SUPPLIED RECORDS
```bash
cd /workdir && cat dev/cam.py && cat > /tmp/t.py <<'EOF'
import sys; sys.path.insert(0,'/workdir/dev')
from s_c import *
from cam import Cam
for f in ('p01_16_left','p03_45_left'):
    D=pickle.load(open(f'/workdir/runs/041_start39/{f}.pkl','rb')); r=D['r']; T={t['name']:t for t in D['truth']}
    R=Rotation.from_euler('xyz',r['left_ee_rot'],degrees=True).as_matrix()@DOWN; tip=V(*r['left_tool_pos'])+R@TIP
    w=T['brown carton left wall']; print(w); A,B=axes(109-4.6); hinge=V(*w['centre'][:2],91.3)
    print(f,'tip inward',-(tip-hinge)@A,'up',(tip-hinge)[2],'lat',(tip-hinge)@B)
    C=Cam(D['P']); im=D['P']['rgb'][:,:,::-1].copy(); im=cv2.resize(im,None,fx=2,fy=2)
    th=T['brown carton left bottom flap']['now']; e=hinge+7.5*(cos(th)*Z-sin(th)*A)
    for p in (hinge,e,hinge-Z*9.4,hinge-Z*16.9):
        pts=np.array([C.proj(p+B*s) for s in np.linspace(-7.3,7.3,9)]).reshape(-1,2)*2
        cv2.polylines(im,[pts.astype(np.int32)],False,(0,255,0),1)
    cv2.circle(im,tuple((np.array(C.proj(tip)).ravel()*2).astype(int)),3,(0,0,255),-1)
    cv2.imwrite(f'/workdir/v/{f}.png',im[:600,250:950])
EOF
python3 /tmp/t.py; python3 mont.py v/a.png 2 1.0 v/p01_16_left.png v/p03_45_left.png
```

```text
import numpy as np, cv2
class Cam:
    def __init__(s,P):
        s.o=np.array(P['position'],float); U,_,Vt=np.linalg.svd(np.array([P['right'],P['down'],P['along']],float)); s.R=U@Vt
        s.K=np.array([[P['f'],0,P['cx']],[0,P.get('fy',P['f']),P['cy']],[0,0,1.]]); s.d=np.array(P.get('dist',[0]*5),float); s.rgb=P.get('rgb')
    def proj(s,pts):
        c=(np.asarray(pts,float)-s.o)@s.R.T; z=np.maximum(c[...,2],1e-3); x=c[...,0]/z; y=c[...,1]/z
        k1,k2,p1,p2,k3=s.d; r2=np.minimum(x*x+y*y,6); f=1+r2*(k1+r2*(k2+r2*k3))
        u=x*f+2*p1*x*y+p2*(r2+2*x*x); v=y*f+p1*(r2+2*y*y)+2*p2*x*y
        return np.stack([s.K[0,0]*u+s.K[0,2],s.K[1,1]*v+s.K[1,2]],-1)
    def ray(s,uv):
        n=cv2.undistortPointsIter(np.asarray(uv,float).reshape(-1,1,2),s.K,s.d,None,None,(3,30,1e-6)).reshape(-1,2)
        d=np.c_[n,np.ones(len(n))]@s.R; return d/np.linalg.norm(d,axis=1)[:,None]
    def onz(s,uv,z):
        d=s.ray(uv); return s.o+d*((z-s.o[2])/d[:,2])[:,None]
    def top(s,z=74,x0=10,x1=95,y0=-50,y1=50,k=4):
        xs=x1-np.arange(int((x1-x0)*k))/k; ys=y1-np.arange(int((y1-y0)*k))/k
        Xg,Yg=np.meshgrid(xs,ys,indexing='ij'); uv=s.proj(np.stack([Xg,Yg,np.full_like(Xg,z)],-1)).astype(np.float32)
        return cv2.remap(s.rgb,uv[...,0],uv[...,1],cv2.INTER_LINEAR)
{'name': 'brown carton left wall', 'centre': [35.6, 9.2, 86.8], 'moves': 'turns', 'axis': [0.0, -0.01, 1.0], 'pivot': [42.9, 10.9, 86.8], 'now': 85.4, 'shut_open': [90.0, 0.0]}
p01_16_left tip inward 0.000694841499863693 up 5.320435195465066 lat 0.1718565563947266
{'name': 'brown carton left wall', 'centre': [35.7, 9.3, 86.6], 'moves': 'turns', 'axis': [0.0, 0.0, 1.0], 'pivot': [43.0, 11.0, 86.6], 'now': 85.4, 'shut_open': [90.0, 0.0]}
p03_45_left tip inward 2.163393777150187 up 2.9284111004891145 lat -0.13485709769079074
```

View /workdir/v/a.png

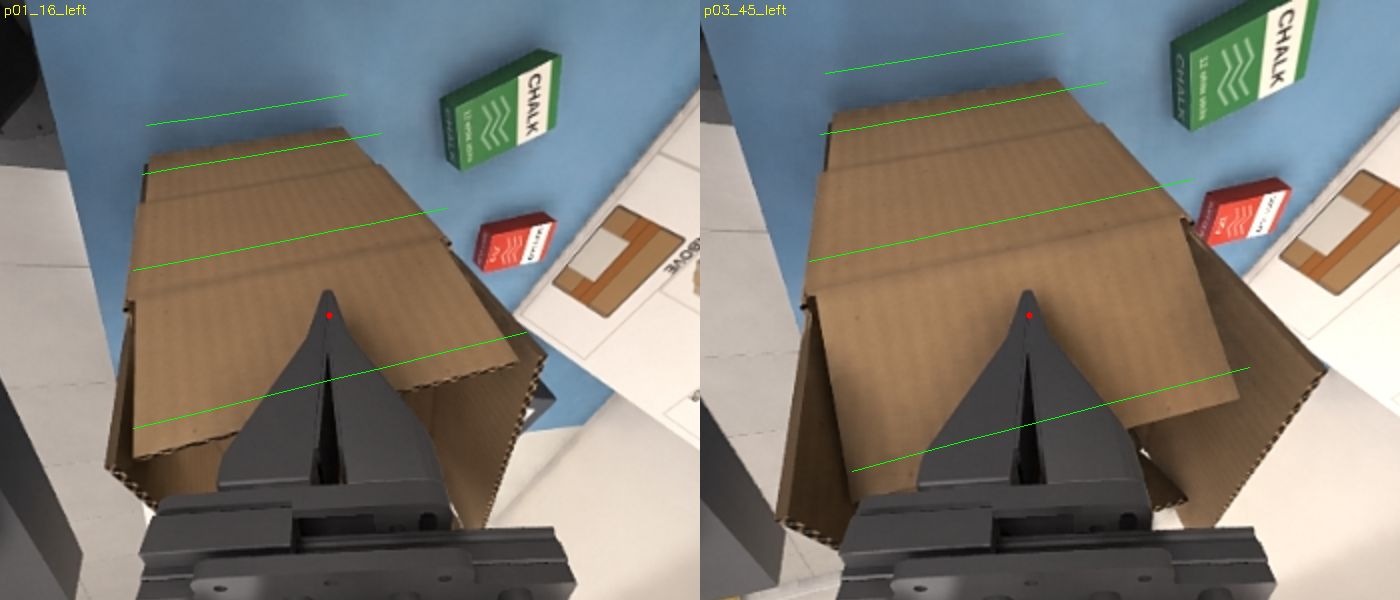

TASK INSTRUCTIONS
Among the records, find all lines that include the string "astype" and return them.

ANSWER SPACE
        cv2.polylines(im,[pts.astype(np.int32)],False,(0,255,0),1)
    cv2.circle(im,tuple((np.array(C.proj(tip)).ravel()*2).astype(int)),3,(0,0,255),-1)
        Xg,Yg=np.meshgrid(xs,ys,indexing='ij'); uv=s.proj(np.stack([Xg,Yg,np.full_like(Xg,z)],-1)).astype(np.float32)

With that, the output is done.